The sun is the only star whose size we can easily measure

Step 1 of 3

(a)  The luminosity is given by:

\(L=A e \sigma T^{4}=4 \pi R^{2} \sigma T^{4}\)

where \(R\) is the radius and \(T\) is the temperature. We need to write this relation in terms of the sun units, the luminosity of the sun is:

\(L_{s}=4 \pi \sigma R_{s}^{2} T_{s}^{4}\)

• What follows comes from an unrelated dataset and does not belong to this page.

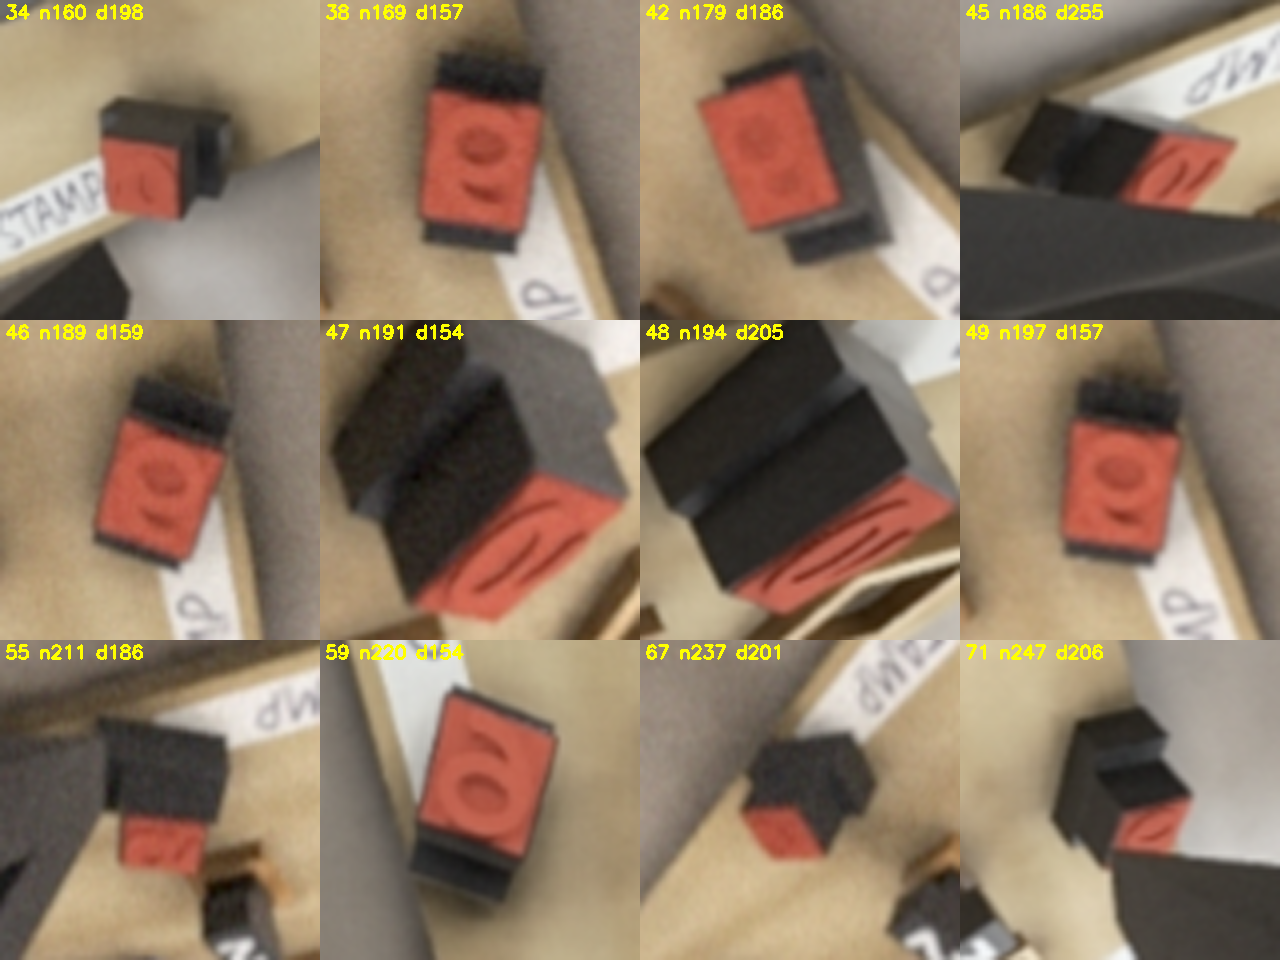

to convert this to sun's unit, we need to let \(L_{s}=1, T_{s}=1 \text { and } R_{s}=1\) this means the luminosity of the sun is 1 times the unit of the luminosity of the sun and thus for the radius and the temperature, substituting with these values implies that:

\(4 \pi \sigma=1\)

so if we substitute with this in the first expression, the expression will measure the luminosity in terms of the sun's units, so:

\(L=R^{2} T^{4}\)

solve for \(R\) to get:

\(R=\frac{\sqrt{L}}{T^{2}}\)

now consider the spectrum of Sirius \(A\), the peak photon energy \(2.4 \mathrm{eV}\), given that the peak energy of the photon for the sun to be \(1.41 \mathrm{eV}\), this means the temperature of the Sirius \(A\) in units of the sun is \(2.4 \mathrm{eV} / 1.41 \mathrm{eV}=1.70\), substitute to get:

\(\begin{aligned} R & =\frac{\sqrt{24}}{(1.70)^{2}} \\ & =1.695 \\ R & =1.695 \end{aligned}\)

This means the radius of Sirius \(A\) is 1.695 times the radius of the sun (note that we used the fact that Sirius \(A\) has a luminosity of 24 times the luminosity of the sun).